I know I’m positing this as if all these examples, all these inconsistencies or inaccuracies could be smoothed over into a hypothesis about the human condition, that despite all our knowledge and research and safe-measures and camera angles and STD testing, we still crave the humanness of the human. I suppose that’s what good reality tv shoots for. Then again, there is no good reality tv; it’s editing inherently dramatizes. We, as a culture, strive to capture the humanness, our own biologies under glass, but really can’t. The act of capturing undermines the humanness. Sure, if something unnaturally natural leaks out, so be it. But we still try to write, edit, reshoot, and refine. Even the act of me writing about a performer’s misstep begs the performer to reconsider an otherwise human condition: irrationality. The idea of criticism suggests that we should alter our writings, films, and songs into final products.
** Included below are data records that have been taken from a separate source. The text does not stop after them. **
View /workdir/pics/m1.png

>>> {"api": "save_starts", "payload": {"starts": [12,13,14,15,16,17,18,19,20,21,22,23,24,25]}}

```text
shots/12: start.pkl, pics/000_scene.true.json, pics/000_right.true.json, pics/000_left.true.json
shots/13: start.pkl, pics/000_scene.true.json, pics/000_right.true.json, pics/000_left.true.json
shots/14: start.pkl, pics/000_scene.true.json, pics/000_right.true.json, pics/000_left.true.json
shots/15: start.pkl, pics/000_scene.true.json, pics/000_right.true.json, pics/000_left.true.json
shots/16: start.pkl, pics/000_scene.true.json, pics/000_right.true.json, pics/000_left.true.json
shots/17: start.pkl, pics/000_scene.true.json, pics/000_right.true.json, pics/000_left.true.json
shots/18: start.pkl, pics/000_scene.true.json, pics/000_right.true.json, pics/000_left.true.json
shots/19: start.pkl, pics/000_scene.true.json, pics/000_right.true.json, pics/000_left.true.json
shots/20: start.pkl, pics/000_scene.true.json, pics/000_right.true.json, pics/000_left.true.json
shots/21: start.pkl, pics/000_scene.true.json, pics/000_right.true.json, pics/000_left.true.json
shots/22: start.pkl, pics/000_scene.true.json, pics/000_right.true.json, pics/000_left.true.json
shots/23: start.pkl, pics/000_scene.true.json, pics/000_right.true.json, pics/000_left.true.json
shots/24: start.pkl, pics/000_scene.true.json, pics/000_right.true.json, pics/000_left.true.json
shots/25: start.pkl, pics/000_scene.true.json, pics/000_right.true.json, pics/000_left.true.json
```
That they should not, and consequently we should not, falter in our thinking or speech or deliveries.

This is where we’re at. This is the state of performance, of art, of their co-mingling. It’s said that masterpieces would be torn apart in workshops. Yet, they, standing as symbols of what art is, maintain, as good art is naturally flawed.

So, we’re left with the porn star actually enjoying her orgasm, overcome with her own biology. And we’re left with a misused line, in a simple song, unaware of its tone, attempting to metaphorize a situation, and failing. Its misstep is human, and perhaps, though my diatribe may suggest otherwise, this is why so many are so drawn to it.